Fortunately some of the logic circuits from back in the day are still available and I decided I would return to my roots and build my own pulse sequencer using discrete components. Note: all of this at this point is only to build an indexer to move the material to be embossed in precise and consistent increments. I also realize this will be of limited interest to most modelers but I'm putting it out here anyway.

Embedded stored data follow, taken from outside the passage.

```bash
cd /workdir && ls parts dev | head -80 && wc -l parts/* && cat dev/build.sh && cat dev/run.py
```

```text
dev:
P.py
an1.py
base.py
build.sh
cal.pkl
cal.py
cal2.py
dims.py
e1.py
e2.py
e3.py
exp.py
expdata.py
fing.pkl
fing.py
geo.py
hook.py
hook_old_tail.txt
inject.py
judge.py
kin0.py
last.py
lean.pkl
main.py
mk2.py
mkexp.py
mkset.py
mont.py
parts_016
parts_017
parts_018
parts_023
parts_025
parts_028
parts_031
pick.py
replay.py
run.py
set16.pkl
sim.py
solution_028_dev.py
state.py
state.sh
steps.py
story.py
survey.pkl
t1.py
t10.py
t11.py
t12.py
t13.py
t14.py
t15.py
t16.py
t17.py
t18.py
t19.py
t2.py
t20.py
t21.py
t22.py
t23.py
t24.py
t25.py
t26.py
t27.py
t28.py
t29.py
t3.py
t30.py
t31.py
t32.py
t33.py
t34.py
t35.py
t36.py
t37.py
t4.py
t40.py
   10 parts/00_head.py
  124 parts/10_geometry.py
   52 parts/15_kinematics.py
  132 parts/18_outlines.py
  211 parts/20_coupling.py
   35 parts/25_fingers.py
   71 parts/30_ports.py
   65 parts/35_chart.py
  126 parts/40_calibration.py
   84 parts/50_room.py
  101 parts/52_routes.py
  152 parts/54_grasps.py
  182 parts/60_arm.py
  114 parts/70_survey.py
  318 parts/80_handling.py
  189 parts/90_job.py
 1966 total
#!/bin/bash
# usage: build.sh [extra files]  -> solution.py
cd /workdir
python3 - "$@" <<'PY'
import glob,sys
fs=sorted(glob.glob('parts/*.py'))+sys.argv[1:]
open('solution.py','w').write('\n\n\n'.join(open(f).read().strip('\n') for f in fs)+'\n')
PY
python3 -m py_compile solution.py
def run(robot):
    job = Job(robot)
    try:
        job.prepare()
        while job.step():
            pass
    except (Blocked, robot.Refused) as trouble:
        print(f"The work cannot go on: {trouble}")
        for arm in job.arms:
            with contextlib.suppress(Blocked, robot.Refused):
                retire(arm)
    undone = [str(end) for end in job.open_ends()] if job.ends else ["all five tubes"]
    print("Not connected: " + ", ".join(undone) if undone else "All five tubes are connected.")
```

This is a precision device. It consists of an aluminum extrusion with a steel rod inserted in each side which protrudes far enough to engage the rollers on the movable portion. The screw which runs from a bearing plate at the left end to the ball bearing stepper motor at the other end is similar to a acme type thread and is referred to as a ball screw. The groove in the screw is sized to ball bearings which are enclosed in a spiral track inside the ball nut which is attached to the underneath side of the movable carriage. This ball nut is preloaded which means that when it is screwed on ball screw the ball bearings are pressed tightly into the grooves providing a very precision fit with very little if any backlash. The screw has five threads per inch, this will figure into the math later on. I've already mentioned the word stepper motor a couple of times and for those not familiar with them you can find a better definition here than I can offer and includes an animated figure to illustrate how it works as well. The stepper motor I'm using makes a 1.8º of rotation each time the coils are are pulsed and therefore it requires 200 pulses to make one rotation. (1.8º x 200 = 360º)

Now for the math part. 200 pulses will rotate the ball screw 1 turn and with 5 threads per inch the screw will move the slide 1/5 of an inch or .200". Therefore each pulse sent to the motor will index the slide .001". Now all that is required is a circuit that will send the correct number of pulses to move the slide the amount you want between rivets in thousands of an inch when triggered. Is any of this making sense ? I hope so, it's not rocket science.

The item on the left is a regulated 24V DC switching power supply. This will supply the power required by the motor and it's driver. It will also be regulated down to provide power to the logic circuits needed to generate the pulses. The device on the right is the modular motor control. It takes the pulses from the logic circuit and drives the coils in the motor to provide the stepping function. The unit is universal and designed to drive a variety of different size and step angle motors, the charts printed on the side show the positions for programming switches on the connector side of the module. The module also accepts commands to determine the direction of rotation, provides inputs for jogging the motor to the initial starting position and provides stop functions that can stop the motor when a limit has been reached.

To date these three pieces have been tested. A square wave generator was bread boarded to provide a constant stream of pulses to the driver module which allowed me to run the slide back and forth and everything so far is working as advertised. The next chore will be to bread board the logic circuit which will read a set of thumb wheel switches. These will be set for the index required in thousands of an inch and supply that number of pulses to the motor driver when triggered to do so.